My second time… 1985!

Just to not be redundant you can read about it here and about the third time I told someone my father was a child molester!

https://nomorevictim.wordpress.com/2010/09/04/the-third-time-i-told/

My sister and I moved to Arkansas for a little while after my Mom died.  And I was cold, weird cold.  I did not even cry at her funeral.  To be honest I was relieved I think.  I do not feel guilty about it either.  It was how I felt and I had good reason.  I was sad for my sister and brother.  They were still so young and needed a Mom.  I was especially sad for my sister because she saw my Mom die and she was the closest to our Mom.  But my sister was safe (or so I thought).

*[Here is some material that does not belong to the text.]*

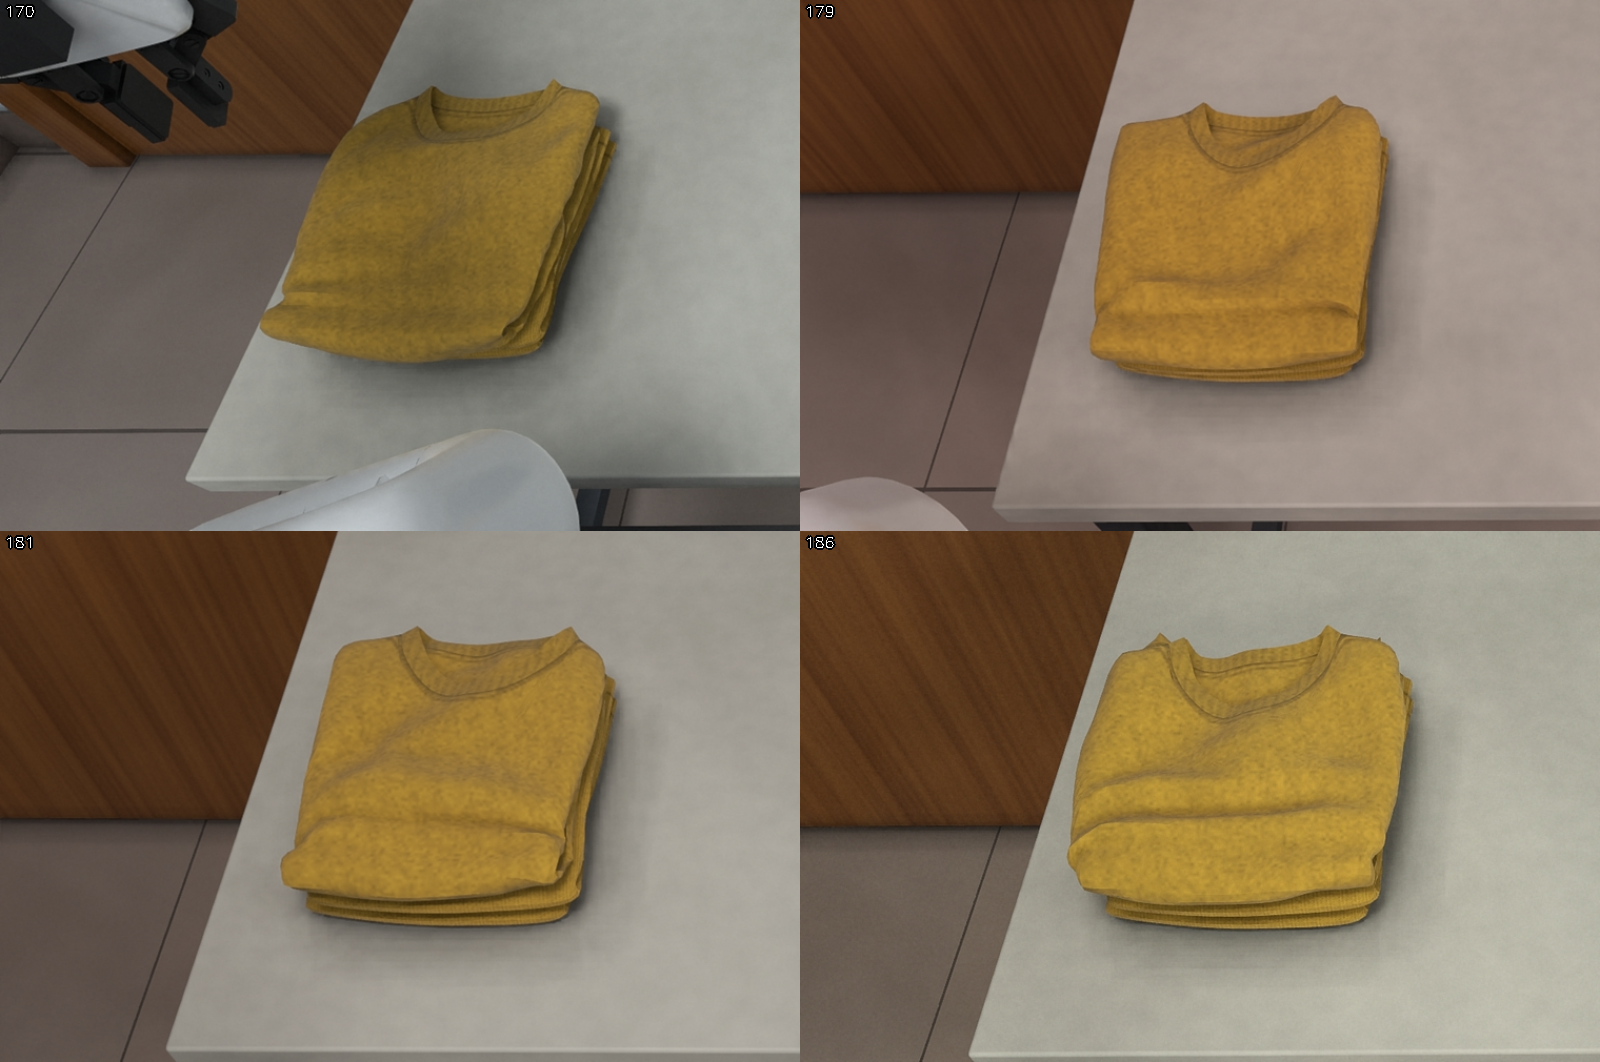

I did not live in Arkansas long.  Long enough to have sex for the second time.  Robert S.  I waited 3 years before venturing down that road again!  Part of it was I was sixteen!  And part of it was because I was hurting and I wanted to be loved.   And to be honest I felt loved and actually better.  Robert to this day is such a nice guy.  Not normal “mean guy”  for his age at the time.  He was so sweet. I think I loved him a little.  But my love was warped.  And was for many years to come!

I think this is when the sex = love thing began for me.  I used to believe every girl felt this way.  But now I think girls who are abused feel this way.

Sex = Love.  Withhold sex = withhold love!

And so it began, years of searching for love.  Years of not understanding how a guy could have sex with you and not love you. Years of weight problems, depression, heartache, suicidal feeling, worthlessness.